Question 2: What is the minimum DSM-5 frequency criterion for a diagnosis of bulimia nervosa?

Answer: Binge eating AND compensatory behaviour occurring at least once per week for at least 3 months.

Question 3: What is the first investigation you must obtain before starting nutritional rehabilitation in a severely malnourished adolescent with AN, and what complication are you trying to prevent?

Answer: Serum phosphate (along with potassium, magnesium, and an ECG). You are trying to identify baseline electrolyte status to prevent refeeding syndrome — the potentially fatal hypophosphataemia that occurs when carbohydrate is reintroduced in a starved patient.

SELF-CHECK

Which of the following DSM-5 changes from DSM-IV is MOST clinically significant for diagnosing eating disorders in adolescents?
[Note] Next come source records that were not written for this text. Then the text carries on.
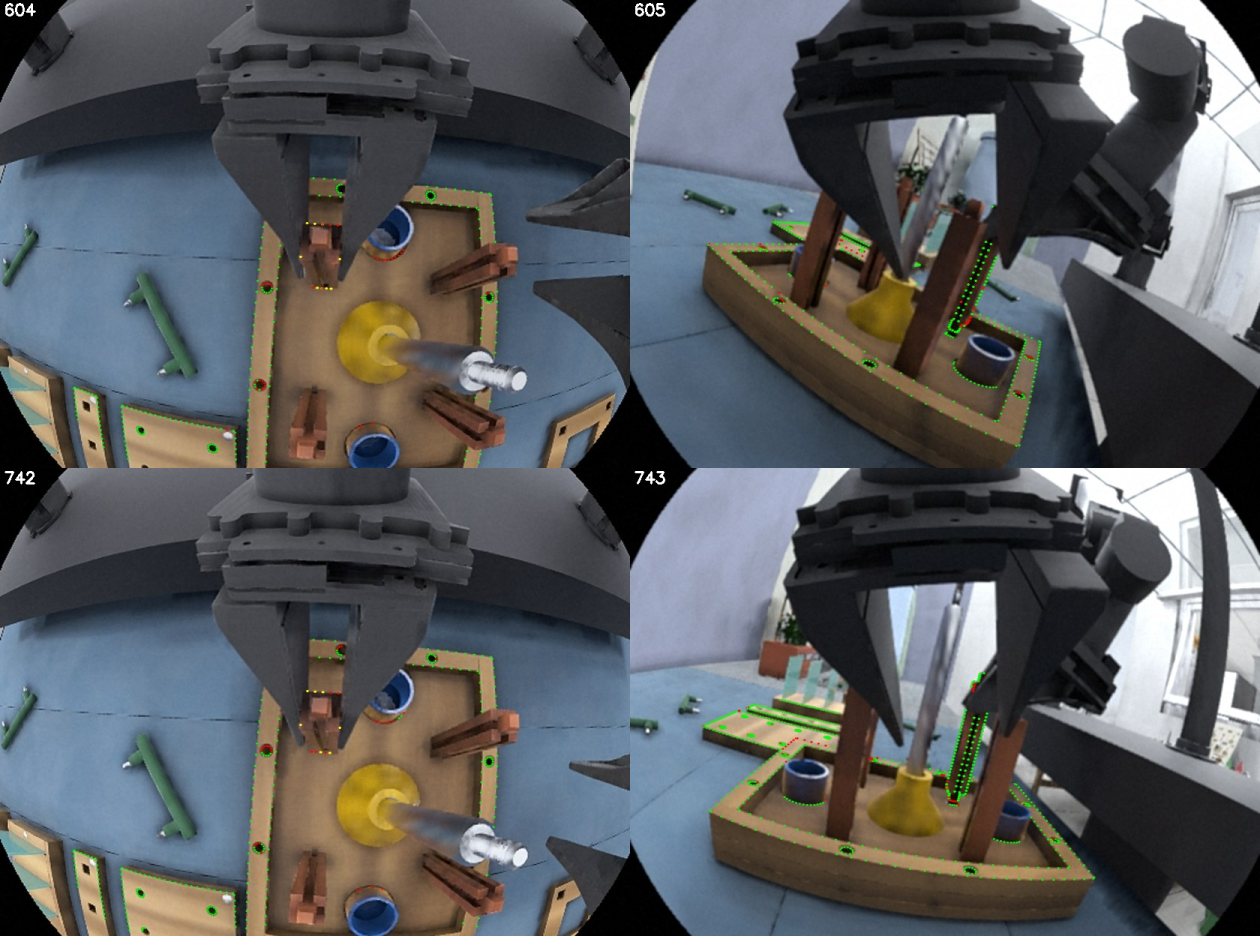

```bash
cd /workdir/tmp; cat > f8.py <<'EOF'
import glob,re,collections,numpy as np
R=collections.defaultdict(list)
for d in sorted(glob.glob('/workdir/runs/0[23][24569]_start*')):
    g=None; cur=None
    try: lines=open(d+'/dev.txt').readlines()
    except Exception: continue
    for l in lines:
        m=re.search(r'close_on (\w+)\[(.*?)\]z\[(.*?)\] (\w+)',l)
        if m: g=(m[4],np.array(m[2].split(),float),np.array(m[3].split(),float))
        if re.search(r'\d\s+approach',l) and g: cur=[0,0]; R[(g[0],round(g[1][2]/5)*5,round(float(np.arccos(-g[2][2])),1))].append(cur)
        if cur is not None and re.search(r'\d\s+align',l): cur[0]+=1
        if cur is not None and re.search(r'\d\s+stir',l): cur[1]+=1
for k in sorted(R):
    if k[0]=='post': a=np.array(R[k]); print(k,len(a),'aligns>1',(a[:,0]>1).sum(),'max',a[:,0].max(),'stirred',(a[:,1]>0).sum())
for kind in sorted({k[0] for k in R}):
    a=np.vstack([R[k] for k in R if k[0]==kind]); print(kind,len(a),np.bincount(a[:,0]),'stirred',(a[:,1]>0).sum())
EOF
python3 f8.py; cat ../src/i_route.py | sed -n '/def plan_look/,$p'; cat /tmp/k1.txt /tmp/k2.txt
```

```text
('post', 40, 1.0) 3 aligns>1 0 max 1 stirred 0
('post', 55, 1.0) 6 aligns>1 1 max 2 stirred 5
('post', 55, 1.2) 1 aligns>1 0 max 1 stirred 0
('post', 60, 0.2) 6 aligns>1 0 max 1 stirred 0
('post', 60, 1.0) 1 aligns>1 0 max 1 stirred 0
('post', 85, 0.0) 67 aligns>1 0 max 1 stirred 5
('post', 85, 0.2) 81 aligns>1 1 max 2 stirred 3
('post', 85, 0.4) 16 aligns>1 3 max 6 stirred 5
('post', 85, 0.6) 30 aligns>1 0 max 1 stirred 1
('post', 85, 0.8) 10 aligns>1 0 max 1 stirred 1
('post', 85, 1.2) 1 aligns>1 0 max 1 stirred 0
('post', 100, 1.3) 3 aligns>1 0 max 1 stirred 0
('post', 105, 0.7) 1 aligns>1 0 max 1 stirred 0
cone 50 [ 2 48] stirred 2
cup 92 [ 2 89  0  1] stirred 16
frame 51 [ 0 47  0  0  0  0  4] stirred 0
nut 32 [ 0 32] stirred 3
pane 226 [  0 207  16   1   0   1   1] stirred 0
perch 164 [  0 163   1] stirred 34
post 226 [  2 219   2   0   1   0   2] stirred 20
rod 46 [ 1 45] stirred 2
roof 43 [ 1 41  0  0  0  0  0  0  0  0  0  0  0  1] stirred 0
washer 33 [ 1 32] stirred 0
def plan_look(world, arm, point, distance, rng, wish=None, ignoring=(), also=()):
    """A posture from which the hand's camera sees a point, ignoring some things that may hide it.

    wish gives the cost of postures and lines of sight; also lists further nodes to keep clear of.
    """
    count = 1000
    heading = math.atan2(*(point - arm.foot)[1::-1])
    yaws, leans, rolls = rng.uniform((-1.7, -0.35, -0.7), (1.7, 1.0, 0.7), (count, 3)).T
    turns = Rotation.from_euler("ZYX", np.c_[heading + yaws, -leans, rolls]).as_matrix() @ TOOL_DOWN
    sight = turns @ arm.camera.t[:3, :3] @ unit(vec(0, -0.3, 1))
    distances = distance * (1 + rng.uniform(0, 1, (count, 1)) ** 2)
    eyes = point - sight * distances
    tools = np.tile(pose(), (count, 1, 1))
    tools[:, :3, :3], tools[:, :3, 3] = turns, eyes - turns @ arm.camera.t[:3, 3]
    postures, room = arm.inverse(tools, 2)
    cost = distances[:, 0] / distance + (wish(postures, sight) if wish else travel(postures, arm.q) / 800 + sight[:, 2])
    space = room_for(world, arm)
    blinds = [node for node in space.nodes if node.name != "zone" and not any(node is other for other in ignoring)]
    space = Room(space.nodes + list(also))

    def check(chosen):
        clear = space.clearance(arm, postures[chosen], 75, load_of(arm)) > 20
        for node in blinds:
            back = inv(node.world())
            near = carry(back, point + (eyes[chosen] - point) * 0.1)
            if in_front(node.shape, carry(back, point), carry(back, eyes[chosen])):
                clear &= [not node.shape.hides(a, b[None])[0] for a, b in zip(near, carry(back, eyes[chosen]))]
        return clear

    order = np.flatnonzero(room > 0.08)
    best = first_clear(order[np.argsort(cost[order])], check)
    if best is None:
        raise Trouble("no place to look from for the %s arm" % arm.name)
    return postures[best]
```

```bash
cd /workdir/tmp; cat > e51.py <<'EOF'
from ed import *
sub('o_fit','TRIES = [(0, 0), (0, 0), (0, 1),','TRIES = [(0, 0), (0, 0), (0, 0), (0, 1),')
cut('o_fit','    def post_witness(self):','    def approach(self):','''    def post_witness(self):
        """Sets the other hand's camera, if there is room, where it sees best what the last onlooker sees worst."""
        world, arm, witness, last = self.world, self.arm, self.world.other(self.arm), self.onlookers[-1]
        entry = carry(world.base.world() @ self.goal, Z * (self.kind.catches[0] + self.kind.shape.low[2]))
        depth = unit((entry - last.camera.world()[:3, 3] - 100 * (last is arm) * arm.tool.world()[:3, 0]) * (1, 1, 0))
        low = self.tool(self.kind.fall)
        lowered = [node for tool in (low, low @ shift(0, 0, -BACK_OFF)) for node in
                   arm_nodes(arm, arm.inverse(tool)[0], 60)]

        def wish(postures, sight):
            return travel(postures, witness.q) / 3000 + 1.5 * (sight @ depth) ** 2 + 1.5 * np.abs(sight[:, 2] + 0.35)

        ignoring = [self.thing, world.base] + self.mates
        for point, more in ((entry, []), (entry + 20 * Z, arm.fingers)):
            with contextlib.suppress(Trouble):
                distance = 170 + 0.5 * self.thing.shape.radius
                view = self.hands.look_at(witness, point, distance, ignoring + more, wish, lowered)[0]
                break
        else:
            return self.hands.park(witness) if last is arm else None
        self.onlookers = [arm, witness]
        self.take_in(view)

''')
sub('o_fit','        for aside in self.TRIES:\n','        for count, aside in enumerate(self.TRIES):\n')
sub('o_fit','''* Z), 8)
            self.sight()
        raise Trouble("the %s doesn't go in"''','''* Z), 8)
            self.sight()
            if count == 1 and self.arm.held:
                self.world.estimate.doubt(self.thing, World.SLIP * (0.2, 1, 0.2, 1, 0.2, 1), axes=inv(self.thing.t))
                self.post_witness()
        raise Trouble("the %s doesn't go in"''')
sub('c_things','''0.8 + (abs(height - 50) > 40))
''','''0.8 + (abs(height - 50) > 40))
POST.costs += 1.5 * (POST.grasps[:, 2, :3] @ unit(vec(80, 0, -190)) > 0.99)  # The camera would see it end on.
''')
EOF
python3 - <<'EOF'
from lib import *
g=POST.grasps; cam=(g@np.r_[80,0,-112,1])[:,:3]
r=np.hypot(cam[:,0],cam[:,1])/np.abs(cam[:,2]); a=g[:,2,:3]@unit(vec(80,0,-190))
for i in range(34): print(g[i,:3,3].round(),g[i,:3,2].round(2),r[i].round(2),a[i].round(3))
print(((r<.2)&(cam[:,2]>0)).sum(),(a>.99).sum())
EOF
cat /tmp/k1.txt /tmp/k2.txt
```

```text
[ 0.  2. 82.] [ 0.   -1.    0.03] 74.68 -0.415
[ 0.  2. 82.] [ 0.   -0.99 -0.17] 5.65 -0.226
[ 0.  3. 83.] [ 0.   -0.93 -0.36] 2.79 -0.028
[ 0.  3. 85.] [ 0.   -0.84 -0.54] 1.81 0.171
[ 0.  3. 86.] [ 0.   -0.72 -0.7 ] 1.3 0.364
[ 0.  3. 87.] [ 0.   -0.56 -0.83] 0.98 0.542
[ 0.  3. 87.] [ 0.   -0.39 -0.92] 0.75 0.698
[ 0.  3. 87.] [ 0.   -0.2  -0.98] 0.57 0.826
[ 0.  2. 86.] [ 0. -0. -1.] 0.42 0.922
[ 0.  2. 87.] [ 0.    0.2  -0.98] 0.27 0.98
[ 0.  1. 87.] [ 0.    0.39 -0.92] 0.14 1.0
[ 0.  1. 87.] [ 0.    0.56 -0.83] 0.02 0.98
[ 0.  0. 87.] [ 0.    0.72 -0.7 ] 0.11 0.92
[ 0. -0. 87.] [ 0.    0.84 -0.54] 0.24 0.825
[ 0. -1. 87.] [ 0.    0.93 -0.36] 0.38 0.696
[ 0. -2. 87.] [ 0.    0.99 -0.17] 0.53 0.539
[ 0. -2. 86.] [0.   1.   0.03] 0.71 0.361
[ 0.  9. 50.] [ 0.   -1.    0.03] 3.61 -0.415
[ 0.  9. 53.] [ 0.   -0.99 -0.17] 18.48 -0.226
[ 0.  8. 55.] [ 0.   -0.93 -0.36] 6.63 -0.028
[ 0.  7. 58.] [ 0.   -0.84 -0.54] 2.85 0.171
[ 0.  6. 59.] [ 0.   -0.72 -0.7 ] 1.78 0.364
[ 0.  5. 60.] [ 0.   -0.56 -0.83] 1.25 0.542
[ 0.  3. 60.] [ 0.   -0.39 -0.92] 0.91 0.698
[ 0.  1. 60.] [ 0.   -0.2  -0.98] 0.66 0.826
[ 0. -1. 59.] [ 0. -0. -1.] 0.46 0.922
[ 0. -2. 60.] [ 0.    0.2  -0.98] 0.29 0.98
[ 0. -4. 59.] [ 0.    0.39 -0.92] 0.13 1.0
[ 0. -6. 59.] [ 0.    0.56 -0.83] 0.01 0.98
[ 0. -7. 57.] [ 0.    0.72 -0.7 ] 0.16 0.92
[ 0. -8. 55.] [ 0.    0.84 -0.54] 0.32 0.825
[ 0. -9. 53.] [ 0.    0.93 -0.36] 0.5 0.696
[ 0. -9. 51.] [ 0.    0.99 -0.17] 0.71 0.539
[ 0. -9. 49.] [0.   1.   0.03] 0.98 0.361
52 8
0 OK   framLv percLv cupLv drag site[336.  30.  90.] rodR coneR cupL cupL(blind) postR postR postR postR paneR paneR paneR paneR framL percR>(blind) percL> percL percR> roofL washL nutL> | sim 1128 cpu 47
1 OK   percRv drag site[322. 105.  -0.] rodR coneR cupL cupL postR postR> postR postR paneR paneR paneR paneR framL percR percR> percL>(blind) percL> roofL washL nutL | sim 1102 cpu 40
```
A. Addition of binge eating disorder as a distinct diagnosis

B. Removal of amenorrhoea as a required criterion for anorexia nervosa — allowing diagnosis in pre-menarchal girls, males, and post-menopausal women

C. Lowering the frequency threshold for bulimia nervosa from twice weekly to once weekly

D. Addition of the binge-purge subtype to anorexia nervosa

Reveal Answer

Answer: B. Removal of amenorrhoea as a required criterion for anorexia nervosa — allowing diagnosis in pre-menarchal girls, males, and post-menopausal women

The removal of amenorrhoea as a required (criterion D) diagnosis of AN in DSM-5 is the most clinically significant change for adolescent practice. In DSM-IV, amenorrhoea was required for the AN diagnosis, which meant pre-menarchal girls (who have not yet had their first period), biological males, and post-menopausal women could not technically receive the diagnosis — despite meeting all other clinical criteria. DSM-5 corrects this by removing the amenorrhoea criterion and expanding the definition to include all patients meeting criteria A, B, and C. This allows earlier diagnosis in young adolescent girls before menarche and in male adolescents with eating disorders (who were significantly under-diagnosed under DSM-IV). Note: binge eating disorder was indeed added as a distinct category in DSM-5 (option A), and the frequency for BN was lowered from twice to once weekly (option C) — but these are less clinically significant for adolescent paediatric practice than the amenorrhoea removal.